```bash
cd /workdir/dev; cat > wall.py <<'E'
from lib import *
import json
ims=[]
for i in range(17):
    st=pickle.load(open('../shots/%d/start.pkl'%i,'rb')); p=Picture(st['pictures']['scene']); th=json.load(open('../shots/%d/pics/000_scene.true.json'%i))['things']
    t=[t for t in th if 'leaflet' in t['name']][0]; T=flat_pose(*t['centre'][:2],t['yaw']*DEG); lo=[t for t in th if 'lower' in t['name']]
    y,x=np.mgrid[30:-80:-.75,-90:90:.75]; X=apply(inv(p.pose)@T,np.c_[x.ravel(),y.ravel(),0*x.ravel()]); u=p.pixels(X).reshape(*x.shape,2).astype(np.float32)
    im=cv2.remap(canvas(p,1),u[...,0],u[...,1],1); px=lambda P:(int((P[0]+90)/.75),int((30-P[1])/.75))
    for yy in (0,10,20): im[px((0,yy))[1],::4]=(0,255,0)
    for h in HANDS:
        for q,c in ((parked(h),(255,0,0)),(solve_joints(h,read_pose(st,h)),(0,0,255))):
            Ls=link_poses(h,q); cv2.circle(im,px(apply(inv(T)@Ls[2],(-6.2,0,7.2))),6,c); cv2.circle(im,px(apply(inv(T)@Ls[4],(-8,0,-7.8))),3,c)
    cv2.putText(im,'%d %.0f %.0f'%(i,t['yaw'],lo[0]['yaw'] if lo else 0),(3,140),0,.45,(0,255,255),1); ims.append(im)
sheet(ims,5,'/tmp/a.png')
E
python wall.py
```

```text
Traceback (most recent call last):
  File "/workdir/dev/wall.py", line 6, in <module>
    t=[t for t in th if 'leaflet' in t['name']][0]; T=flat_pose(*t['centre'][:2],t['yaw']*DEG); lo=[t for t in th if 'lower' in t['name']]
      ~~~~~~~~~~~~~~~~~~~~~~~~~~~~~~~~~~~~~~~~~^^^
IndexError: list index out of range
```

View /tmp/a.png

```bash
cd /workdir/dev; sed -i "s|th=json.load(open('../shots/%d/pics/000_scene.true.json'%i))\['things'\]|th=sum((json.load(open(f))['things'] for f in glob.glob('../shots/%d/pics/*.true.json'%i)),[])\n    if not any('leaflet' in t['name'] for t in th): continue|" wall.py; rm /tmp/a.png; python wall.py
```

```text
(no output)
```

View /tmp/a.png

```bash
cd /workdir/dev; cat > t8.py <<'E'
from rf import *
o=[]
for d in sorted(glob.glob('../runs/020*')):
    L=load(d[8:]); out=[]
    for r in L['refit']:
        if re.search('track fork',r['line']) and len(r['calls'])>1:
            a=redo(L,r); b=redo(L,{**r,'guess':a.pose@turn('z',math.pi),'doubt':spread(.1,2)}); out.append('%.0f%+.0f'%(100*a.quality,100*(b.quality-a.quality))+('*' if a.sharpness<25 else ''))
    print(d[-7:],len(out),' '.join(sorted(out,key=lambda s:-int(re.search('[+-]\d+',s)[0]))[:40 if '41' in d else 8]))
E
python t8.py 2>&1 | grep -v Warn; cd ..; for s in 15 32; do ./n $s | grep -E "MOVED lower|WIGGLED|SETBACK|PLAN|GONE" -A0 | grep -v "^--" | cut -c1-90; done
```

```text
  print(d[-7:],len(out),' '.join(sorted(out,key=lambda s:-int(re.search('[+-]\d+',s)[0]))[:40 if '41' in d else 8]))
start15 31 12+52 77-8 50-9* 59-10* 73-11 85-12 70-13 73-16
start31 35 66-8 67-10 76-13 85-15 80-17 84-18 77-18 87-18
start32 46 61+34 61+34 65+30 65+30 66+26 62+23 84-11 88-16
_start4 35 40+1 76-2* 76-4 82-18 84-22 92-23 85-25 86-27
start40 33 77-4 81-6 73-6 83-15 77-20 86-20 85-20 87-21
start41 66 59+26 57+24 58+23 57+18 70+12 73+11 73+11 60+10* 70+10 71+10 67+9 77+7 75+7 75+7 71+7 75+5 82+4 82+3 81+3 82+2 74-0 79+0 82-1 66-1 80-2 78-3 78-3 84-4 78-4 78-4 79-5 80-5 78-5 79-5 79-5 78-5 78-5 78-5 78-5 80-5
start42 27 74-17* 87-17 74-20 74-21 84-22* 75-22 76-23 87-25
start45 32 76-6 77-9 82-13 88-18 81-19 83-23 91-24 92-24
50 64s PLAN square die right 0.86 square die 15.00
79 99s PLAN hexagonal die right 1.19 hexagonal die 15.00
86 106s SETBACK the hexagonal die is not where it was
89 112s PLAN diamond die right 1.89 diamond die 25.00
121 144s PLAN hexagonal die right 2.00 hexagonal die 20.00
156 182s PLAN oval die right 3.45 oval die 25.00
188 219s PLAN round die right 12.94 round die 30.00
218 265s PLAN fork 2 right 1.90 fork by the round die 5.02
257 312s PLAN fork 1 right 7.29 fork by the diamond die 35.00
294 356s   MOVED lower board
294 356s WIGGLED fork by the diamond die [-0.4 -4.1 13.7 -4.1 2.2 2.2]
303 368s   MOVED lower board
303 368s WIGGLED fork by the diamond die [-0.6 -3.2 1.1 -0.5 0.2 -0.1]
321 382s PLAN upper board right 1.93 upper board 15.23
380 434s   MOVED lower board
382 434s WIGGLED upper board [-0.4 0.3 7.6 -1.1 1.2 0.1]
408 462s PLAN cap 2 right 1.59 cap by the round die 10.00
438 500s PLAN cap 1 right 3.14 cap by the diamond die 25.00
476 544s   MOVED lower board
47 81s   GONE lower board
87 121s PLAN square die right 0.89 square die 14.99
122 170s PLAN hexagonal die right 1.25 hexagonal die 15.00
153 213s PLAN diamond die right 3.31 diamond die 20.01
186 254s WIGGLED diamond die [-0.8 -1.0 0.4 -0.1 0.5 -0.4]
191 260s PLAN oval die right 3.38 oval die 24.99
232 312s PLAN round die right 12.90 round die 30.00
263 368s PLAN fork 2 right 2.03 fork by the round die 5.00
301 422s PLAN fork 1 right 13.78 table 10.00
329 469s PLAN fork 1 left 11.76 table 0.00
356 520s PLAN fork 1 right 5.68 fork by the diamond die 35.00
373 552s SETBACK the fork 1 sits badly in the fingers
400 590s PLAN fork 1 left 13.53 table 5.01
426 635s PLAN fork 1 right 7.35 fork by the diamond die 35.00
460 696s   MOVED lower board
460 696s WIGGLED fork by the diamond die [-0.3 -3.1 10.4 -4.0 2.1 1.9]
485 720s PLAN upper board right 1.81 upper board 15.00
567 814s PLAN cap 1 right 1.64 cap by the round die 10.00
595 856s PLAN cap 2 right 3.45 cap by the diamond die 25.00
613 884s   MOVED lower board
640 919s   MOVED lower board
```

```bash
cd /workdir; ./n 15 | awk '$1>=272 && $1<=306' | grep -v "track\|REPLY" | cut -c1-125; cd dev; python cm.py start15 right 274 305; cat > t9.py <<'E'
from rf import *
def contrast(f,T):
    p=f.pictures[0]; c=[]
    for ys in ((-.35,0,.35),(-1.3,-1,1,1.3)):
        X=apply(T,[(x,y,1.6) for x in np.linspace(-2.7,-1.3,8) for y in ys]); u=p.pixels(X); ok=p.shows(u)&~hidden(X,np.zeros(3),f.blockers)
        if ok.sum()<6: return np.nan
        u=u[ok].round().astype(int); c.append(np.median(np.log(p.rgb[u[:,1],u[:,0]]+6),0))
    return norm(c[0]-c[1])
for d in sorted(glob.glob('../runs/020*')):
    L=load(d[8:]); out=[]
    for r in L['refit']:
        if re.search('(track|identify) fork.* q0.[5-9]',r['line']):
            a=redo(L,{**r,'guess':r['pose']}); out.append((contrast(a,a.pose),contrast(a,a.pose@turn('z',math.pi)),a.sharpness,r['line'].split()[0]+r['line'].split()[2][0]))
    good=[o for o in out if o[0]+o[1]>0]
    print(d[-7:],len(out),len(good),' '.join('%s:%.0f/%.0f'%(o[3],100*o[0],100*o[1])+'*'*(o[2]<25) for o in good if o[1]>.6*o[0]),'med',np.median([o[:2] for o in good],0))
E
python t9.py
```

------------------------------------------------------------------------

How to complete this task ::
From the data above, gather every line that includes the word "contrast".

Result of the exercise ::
def contrast(f,T):
            a=redo(L,{**r,'guess':r['pose']}); out.append((contrast(a,a.pose),contrast(a,a.pose@turn('z',math.pi)),a.sharpness,r['line'].split()[0]+r['line'].split()[2][0]))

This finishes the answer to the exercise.